SEATTLE – Seattle City Light’s advanced meters will soon be coming to neighborhoods near you. Often referred to as Smart Meters, the wireless meters can keep track of customers’ electricity usage in real time and without the need for a reader to come to your home or business.
City Light said it will add accuracy and efficiency, but a small group in Seattle is fighting back against the meters, saying they are not safe or secure.
Jordan Van Voast put a sign up on the outside of his home near his meters that says "Do Not Install a Smart Meter." He said he knows it won’t hold legal weight, but it does make him feel better.
“This is actually a bedroom on the other side of this wall,” said Van Voast, pointing at the outside wall his meter is mounted on.
Van Voast’s meter is soon to be replaced by a wireless meter, which he said is not safe. “There are adverse biological effects from radio frequency radiation,” he said.
Van Voast said he also has concerns about the security of the meter as well.
“There’s a big difference between what they’ll upload and what the meter is capturing,” said Van Voast.

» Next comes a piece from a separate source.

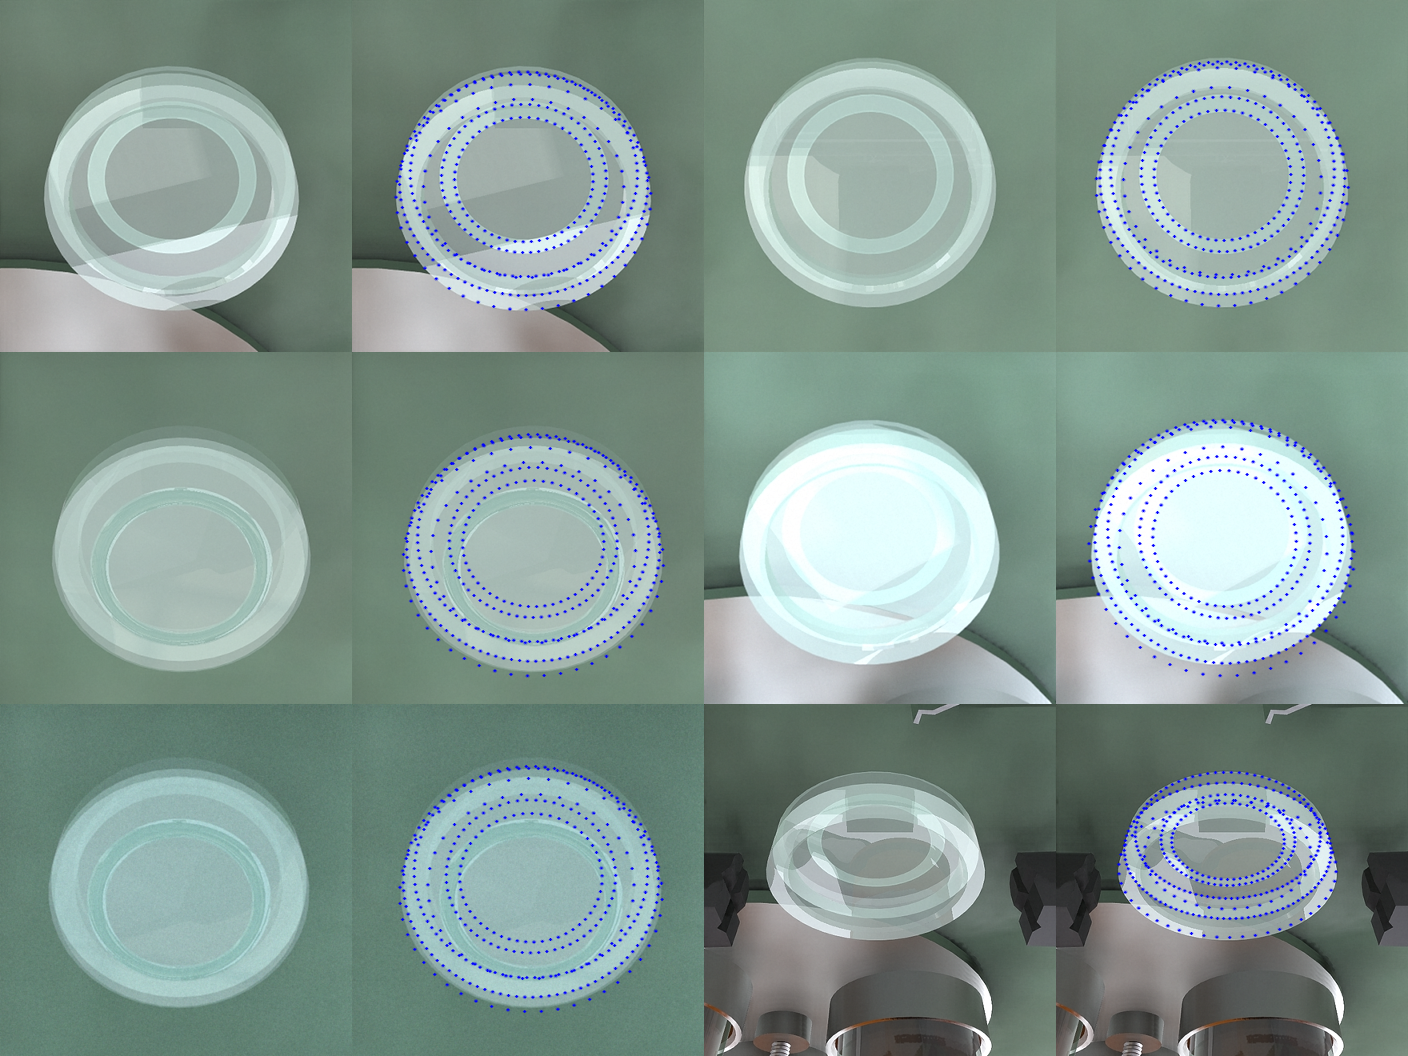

Dubbed Smart Meters or Advanced Meters, Seattle City Light will be one of more than 500 utility districts across the country in the past decade to make the switch. In King County, they’ll be second to Puget Sound Energy.
“We are convinced that this is a safe technology to put into the field for our customers,” said Scott Thomsen, spokesman for Seattle City Light. Thomsen said the benefits will be captured immediately, once the two-year rollout is complete. Wattage information will be uploaded six times a day, providing more accurate bills. Immediate power outage notification and the eventual ability for homeowners to monitor their own usage will help save time and money, he said.
“Currently if we show up and a gate is locked, a dog is in the yard or a meter reader is sick and we can’t make it to your home, we have to estimate your electricity usage in order to generate a bill,” said Thomsen. “Sometimes we’re a little high, sometimes we’re a little low and then we catch up the next time we get a read.”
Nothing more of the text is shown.